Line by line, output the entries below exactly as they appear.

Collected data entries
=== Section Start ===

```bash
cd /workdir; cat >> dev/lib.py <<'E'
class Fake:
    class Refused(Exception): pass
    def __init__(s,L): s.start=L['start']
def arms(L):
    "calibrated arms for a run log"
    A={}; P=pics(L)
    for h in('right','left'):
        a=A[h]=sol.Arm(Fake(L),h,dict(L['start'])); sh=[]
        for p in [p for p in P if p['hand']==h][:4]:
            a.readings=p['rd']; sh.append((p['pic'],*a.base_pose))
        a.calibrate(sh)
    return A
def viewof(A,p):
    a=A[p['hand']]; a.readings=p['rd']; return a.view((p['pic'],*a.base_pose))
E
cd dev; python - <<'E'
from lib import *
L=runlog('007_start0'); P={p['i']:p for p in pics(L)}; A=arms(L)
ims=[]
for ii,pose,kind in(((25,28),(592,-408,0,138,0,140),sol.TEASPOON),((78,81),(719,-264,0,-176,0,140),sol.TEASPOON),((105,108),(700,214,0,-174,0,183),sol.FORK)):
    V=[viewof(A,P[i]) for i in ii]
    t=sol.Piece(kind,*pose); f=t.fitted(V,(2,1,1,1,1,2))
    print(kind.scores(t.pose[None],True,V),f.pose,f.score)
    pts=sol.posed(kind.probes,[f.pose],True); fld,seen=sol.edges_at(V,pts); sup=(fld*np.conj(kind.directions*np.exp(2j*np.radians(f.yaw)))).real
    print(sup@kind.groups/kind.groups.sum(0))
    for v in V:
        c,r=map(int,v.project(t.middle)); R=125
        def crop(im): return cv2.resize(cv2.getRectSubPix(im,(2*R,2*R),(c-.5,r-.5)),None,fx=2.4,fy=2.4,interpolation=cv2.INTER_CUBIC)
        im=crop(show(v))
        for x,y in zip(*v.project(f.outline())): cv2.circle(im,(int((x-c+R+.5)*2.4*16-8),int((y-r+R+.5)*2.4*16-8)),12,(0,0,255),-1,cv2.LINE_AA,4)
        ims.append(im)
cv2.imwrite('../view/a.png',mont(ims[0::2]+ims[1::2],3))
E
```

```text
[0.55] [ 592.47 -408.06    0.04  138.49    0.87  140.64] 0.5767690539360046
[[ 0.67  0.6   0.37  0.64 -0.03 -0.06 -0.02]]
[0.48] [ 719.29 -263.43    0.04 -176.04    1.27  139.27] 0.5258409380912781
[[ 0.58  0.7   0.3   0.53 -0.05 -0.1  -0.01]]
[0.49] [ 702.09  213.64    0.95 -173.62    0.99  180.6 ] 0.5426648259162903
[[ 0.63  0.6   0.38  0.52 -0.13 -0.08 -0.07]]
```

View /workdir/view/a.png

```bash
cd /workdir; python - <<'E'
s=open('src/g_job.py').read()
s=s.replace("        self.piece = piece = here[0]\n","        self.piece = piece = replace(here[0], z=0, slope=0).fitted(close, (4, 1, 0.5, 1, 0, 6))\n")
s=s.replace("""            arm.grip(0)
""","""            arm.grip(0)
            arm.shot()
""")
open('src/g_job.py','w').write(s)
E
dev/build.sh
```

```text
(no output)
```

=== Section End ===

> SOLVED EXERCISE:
```bash
cd /workdir; cat >> dev/lib.py <<'E'
class Fake:
    class Refused(Exception): pass
    def __init__(s,L): s.start=L['start']
def arms(L):
    "calibrated arms for a run log"
    A={}; P=pics(L)
    for h in('right','left'):
        a=A[h]=sol.Arm(Fake(L),h,dict(L['start'])); sh=[]
        for p in [p for p in P if p['hand']==h][:4]:
            a.readings=p['rd']; sh.append((p['pic'],*a.base_pose))
        a.calibrate(sh)
    return A
def viewof(A,p):
    a=A[p['hand']]; a.readings=p['rd']; return a.view((p['pic'],*a.base_pose))
E
cd dev; python - <<'E'
from lib import *
L=runlog('007_start0'); P={p['i']:p for p in pics(L)}; A=arms(L)
ims=[]
for ii,pose,kind in(((25,28),(592,-408,0,138,0,140),sol.TEASPOON),((78,81),(719,-264,0,-176,0,140),sol.TEASPOON),((105,108),(700,214,0,-174,0,183),sol.FORK)):
    V=[viewof(A,P[i]) for i in ii]
    t=sol.Piece(kind,*pose); f=t.fitted(V,(2,1,1,1,1,2))
    print(kind.scores(t.pose[None],True,V),f.pose,f.score)
    pts=sol.posed(kind.probes,[f.pose],True); fld,seen=sol.edges_at(V,pts); sup=(fld*np.conj(kind.directions*np.exp(2j*np.radians(f.yaw)))).real
    print(sup@kind.groups/kind.groups.sum(0))
    for v in V:
        c,r=map(int,v.project(t.middle)); R=125
        def crop(im): return cv2.resize(cv2.getRectSubPix(im,(2*R,2*R),(c-.5,r-.5)),None,fx=2.4,fy=2.4,interpolation=cv2.INTER_CUBIC)
        im=crop(show(v))
        for x,y in zip(*v.project(f.outline())): cv2.circle(im,(int((x-c+R+.5)*2.4*16-8),int((y-r+R+.5)*2.4*16-8)),12,(0,0,255),-1,cv2.LINE_AA,4)
        ims.append(im)
cv2.imwrite('../view/a.png',mont(ims[0::2]+ims[1::2],3))
E
```

```text
[0.55] [ 592.47 -408.06    0.04  138.49    0.87  140.64] 0.5767690539360046
[[ 0.67  0.6   0.37  0.64 -0.03 -0.06 -0.02]]
[0.48] [ 719.29 -263.43    0.04 -176.04    1.27  139.27] 0.5258409380912781
[[ 0.58  0.7   0.3   0.53 -0.05 -0.1  -0.01]]
[0.49] [ 702.09  213.64    0.95 -173.62    0.99  180.6 ] 0.5426648259162903
[[ 0.63  0.6   0.38  0.52 -0.13 -0.08 -0.07]]
```

View /workdir/view/a.png

```bash
cd /workdir; python - <<'E'
s=open('src/g_job.py').read()
s=s.replace("        self.piece = piece = here[0]\n","        self.piece = piece = replace(here[0], z=0, slope=0).fitted(close, (4, 1, 0.5, 1, 0, 6))\n")
s=s.replace("""            arm.grip(0)
""","""            arm.grip(0)
            arm.shot()
""")
open('src/g_job.py','w').write(s)
E
dev/build.sh
```

```text
(no output)
```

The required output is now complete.